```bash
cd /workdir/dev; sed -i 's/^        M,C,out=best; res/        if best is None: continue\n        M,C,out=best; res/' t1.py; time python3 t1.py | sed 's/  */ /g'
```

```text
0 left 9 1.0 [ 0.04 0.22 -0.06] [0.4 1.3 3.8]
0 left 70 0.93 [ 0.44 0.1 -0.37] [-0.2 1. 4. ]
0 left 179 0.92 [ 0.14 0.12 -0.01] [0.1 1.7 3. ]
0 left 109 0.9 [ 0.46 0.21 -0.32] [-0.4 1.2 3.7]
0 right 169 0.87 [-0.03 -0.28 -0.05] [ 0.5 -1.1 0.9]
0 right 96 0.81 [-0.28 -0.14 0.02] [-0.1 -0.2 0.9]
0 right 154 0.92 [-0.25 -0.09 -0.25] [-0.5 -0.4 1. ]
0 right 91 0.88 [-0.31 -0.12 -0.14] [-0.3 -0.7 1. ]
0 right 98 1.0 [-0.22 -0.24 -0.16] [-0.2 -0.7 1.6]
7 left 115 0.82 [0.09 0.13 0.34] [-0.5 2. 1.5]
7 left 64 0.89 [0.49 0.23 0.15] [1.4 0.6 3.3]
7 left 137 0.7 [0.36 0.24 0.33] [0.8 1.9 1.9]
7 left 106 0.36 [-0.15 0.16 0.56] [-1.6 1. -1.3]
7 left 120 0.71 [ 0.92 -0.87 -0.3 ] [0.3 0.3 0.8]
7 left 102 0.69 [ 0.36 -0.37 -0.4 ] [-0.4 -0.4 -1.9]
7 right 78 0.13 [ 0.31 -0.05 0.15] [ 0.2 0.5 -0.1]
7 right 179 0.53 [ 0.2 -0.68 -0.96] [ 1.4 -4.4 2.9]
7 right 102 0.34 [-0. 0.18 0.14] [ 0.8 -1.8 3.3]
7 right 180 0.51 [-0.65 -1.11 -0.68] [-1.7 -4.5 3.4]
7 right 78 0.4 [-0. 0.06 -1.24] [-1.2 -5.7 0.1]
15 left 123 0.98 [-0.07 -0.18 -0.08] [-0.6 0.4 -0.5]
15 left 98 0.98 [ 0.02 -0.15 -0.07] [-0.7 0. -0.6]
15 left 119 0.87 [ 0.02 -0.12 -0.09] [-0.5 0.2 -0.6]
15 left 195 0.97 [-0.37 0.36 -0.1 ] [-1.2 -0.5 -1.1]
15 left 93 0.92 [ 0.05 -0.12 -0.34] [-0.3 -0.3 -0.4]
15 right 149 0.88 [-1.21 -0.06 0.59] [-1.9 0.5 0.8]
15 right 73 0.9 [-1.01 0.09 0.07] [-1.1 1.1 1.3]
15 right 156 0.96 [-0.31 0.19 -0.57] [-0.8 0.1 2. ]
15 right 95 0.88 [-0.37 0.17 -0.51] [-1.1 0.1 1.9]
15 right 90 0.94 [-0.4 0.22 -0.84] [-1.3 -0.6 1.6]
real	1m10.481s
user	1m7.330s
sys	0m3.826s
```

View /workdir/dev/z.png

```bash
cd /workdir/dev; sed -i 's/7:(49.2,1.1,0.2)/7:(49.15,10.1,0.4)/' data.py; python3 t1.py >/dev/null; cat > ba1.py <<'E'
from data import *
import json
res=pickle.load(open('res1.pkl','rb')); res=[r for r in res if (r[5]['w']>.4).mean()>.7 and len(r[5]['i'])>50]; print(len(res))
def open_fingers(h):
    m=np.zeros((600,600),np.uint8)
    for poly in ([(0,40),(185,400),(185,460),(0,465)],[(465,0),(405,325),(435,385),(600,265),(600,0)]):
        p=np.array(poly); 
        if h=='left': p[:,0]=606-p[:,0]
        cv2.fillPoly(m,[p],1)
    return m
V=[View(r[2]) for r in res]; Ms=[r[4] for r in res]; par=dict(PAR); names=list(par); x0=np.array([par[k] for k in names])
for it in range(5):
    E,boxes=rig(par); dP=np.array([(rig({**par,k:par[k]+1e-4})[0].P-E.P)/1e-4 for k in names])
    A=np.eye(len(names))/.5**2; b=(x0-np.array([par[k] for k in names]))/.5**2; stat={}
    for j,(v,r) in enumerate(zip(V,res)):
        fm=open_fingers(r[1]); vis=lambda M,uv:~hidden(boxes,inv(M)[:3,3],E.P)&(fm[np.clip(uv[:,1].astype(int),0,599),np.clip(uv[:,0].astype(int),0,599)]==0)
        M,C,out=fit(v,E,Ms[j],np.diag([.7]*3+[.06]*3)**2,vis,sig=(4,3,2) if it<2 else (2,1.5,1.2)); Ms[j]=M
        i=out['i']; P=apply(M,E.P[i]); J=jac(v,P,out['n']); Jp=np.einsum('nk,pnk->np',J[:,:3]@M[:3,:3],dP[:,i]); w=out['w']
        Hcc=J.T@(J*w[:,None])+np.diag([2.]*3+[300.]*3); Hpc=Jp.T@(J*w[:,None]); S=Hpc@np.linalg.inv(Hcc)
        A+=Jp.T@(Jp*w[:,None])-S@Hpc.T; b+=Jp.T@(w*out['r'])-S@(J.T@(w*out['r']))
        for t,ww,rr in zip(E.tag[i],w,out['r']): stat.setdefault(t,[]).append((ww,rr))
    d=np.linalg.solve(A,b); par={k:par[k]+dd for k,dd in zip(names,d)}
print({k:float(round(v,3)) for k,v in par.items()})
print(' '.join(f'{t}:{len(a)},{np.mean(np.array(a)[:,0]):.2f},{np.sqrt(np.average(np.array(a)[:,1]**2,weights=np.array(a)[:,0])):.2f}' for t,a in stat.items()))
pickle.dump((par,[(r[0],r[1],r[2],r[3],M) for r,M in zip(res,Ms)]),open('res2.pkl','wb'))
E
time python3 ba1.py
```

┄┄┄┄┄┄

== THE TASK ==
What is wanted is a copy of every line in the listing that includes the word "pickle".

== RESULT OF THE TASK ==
res=pickle.load(open('res1.pkl','rb')); res=[r for r in res if (r[5]['w']>.4).mean()>.7 and len(r[5]['i'])>50]; print(len(res))
pickle.dump((par,[(r[0],r[1],r[2],r[3],M) for r,M in zip(res,Ms)]),open('res2.pkl','wb'))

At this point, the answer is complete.